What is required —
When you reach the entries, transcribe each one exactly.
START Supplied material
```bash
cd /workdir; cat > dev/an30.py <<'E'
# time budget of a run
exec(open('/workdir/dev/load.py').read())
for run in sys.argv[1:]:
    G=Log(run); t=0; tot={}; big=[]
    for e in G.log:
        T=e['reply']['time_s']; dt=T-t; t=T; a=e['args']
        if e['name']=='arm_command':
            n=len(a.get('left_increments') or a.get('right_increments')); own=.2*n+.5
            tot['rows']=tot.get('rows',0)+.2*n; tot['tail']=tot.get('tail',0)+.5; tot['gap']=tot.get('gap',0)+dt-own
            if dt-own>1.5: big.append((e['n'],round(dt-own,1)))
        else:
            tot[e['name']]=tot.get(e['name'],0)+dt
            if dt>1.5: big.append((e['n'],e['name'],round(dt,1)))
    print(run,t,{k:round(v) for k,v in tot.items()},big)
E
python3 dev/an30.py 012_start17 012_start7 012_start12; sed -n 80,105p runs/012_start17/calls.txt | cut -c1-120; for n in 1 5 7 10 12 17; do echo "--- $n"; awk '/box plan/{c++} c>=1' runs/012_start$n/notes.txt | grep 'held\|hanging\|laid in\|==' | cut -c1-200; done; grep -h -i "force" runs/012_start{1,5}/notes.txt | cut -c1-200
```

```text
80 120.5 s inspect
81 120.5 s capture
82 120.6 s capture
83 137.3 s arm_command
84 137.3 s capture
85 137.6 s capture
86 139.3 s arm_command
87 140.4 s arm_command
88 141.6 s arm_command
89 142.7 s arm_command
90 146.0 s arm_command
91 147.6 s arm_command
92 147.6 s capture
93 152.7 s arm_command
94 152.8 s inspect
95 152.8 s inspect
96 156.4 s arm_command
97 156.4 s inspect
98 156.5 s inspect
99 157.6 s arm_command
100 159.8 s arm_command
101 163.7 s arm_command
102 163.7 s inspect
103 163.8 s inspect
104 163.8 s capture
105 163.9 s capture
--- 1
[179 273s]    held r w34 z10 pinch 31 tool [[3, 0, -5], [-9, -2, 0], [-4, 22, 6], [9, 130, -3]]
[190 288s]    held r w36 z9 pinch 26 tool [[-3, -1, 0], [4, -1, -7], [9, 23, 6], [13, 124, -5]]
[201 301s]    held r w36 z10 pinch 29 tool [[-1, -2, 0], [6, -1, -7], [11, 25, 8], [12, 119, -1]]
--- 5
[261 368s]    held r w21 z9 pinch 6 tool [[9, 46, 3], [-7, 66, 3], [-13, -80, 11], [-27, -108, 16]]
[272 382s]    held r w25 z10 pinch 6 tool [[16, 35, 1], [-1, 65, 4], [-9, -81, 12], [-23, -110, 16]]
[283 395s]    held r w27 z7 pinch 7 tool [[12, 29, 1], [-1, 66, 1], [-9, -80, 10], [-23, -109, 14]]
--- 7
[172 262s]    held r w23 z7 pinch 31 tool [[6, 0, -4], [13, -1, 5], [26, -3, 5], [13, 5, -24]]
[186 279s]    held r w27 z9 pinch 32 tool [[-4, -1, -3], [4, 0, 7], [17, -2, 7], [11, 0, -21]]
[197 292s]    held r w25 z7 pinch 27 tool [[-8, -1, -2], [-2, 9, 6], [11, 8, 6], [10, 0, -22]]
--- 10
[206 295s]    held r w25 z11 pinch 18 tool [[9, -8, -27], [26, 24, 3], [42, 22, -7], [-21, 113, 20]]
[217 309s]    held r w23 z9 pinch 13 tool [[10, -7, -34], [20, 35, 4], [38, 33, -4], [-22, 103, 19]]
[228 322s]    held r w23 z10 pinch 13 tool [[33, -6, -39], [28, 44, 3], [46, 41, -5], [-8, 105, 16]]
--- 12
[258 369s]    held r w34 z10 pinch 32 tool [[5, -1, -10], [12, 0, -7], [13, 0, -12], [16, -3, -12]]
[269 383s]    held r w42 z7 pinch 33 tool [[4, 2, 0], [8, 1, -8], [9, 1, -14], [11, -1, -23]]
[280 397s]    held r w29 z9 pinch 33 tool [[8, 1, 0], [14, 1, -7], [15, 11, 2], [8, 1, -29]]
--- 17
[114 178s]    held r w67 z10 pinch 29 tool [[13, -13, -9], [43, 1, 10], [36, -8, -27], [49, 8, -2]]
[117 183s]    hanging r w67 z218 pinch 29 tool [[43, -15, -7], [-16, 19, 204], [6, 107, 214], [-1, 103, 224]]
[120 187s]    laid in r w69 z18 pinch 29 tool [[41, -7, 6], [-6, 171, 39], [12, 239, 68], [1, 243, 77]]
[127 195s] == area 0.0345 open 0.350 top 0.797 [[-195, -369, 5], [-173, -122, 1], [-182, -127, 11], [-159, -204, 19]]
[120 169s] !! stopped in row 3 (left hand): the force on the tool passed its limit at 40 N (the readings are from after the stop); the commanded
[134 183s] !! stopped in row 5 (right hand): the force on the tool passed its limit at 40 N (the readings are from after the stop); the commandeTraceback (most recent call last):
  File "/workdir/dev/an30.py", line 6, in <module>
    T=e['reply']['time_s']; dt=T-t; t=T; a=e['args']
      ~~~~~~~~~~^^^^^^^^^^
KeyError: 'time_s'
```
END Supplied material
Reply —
```bash
cd /workdir; cat > dev/an30.py <<'E'
# time budget of a run
exec(open('/workdir/dev/load.py').read())
for run in sys.argv[1:]:
    G=Log(run); t=0; tot={}; big=[]
    for e in G.log:
        T=e['reply']['time_s']; dt=T-t; t=T; a=e['args']
        if e['name']=='arm_command':
            n=len(a.get('left_increments') or a.get('right_increments')); own=.2*n+.5
            tot['rows']=tot.get('rows',0)+.2*n; tot['tail']=tot.get('tail',0)+.5; tot['gap']=tot.get('gap',0)+dt-own
            if dt-own>1.5: big.append((e['n'],round(dt-own,1)))
        else:
            tot[e['name']]=tot.get(e['name'],0)+dt
            if dt>1.5: big.append((e['n'],e['name'],round(dt,1)))
    print(run,t,{k:round(v) for k,v in tot.items()},big)
E
python3 dev/an30.py 012_start17 012_start7 012_start12; sed -n 80,105p runs/012_start17/calls.txt | cut -c1-120; for n in 1 5 7 10 12 17; do echo "--- $n"; awk '/box plan/{c++} c>=1' runs/012_start$n/notes.txt | grep 'held\|hanging\|laid in\|==' | cut -c1-200; done; grep -h -i "force" runs/012_start{1,5}/notes.txt | cut -c1-200
```

```text
80 120.5 s inspect
81 120.5 s capture
82 120.6 s capture
83 137.3 s arm_command
84 137.3 s capture
85 137.6 s capture
86 139.3 s arm_command
87 140.4 s arm_command
88 141.6 s arm_command
89 142.7 s arm_command
90 146.0 s arm_command
91 147.6 s arm_command
92 147.6 s capture
93 152.7 s arm_command
94 152.8 s inspect
95 152.8 s inspect
96 156.4 s arm_command
97 156.4 s inspect
98 156.5 s inspect
99 157.6 s arm_command
100 159.8 s arm_command
101 163.7 s arm_command
102 163.7 s inspect
103 163.8 s inspect
104 163.8 s capture
105 163.9 s capture
--- 1
[179 273s]    held r w34 z10 pinch 31 tool [[3, 0, -5], [-9, -2, 0], [-4, 22, 6], [9, 130, -3]]
[190 288s]    held r w36 z9 pinch 26 tool [[-3, -1, 0], [4, -1, -7], [9, 23, 6], [13, 124, -5]]
[201 301s]    held r w36 z10 pinch 29 tool [[-1, -2, 0], [6, -1, -7], [11, 25, 8], [12, 119, -1]]
--- 5
[261 368s]    held r w21 z9 pinch 6 tool [[9, 46, 3], [-7, 66, 3], [-13, -80, 11], [-27, -108, 16]]
[272 382s]    held r w25 z10 pinch 6 tool [[16, 35, 1], [-1, 65, 4], [-9, -81, 12], [-23, -110, 16]]
[283 395s]    held r w27 z7 pinch 7 tool [[12, 29, 1], [-1, 66, 1], [-9, -80, 10], [-23, -109, 14]]
--- 7
[172 262s]    held r w23 z7 pinch 31 tool [[6, 0, -4], [13, -1, 5], [26, -3, 5], [13, 5, -24]]
[186 279s]    held r w27 z9 pinch 32 tool [[-4, -1, -3], [4, 0, 7], [17, -2, 7], [11, 0, -21]]
[197 292s]    held r w25 z7 pinch 27 tool [[-8, -1, -2], [-2, 9, 6], [11, 8, 6], [10, 0, -22]]
--- 10
[206 295s]    held r w25 z11 pinch 18 tool [[9, -8, -27], [26, 24, 3], [42, 22, -7], [-21, 113, 20]]
[217 309s]    held r w23 z9 pinch 13 tool [[10, -7, -34], [20, 35, 4], [38, 33, -4], [-22, 103, 19]]
[228 322s]    held r w23 z10 pinch 13 tool [[33, -6, -39], [28, 44, 3], [46, 41, -5], [-8, 105, 16]]
--- 12
[258 369s]    held r w34 z10 pinch 32 tool [[5, -1, -10], [12, 0, -7], [13, 0, -12], [16, -3, -12]]
[269 383s]    held r w42 z7 pinch 33 tool [[4, 2, 0], [8, 1, -8], [9, 1, -14], [11, -1, -23]]
[280 397s]    held r w29 z9 pinch 33 tool [[8, 1, 0], [14, 1, -7], [15, 11, 2], [8, 1, -29]]
--- 17
[114 178s]    held r w67 z10 pinch 29 tool [[13, -13, -9], [43, 1, 10], [36, -8, -27], [49, 8, -2]]
[117 183s]    hanging r w67 z218 pinch 29 tool [[43, -15, -7], [-16, 19, 204], [6, 107, 214], [-1, 103, 224]]
[120 187s]    laid in r w69 z18 pinch 29 tool [[41, -7, 6], [-6, 171, 39], [12, 239, 68], [1, 243, 77]]
[127 195s] == area 0.0345 open 0.350 top 0.797 [[-195, -369, 5], [-173, -122, 1], [-182, -127, 11], [-159, -204, 19]]
[120 169s] !! stopped in row 3 (left hand): the force on the tool passed its limit at 40 N (the readings are from after the stop); the commanded
[134 183s] !! stopped in row 5 (right hand): the force on the tool passed its limit at 40 N (the readings are from after the stop); the commandeTraceback (most recent call last):
  File "/workdir/dev/an30.py", line 6, in <module>
    T=e['reply']['time_s']; dt=T-t; t=T; a=e['args']
      ~~~~~~~~~~^^^^^^^^^^
KeyError: 'time_s'
```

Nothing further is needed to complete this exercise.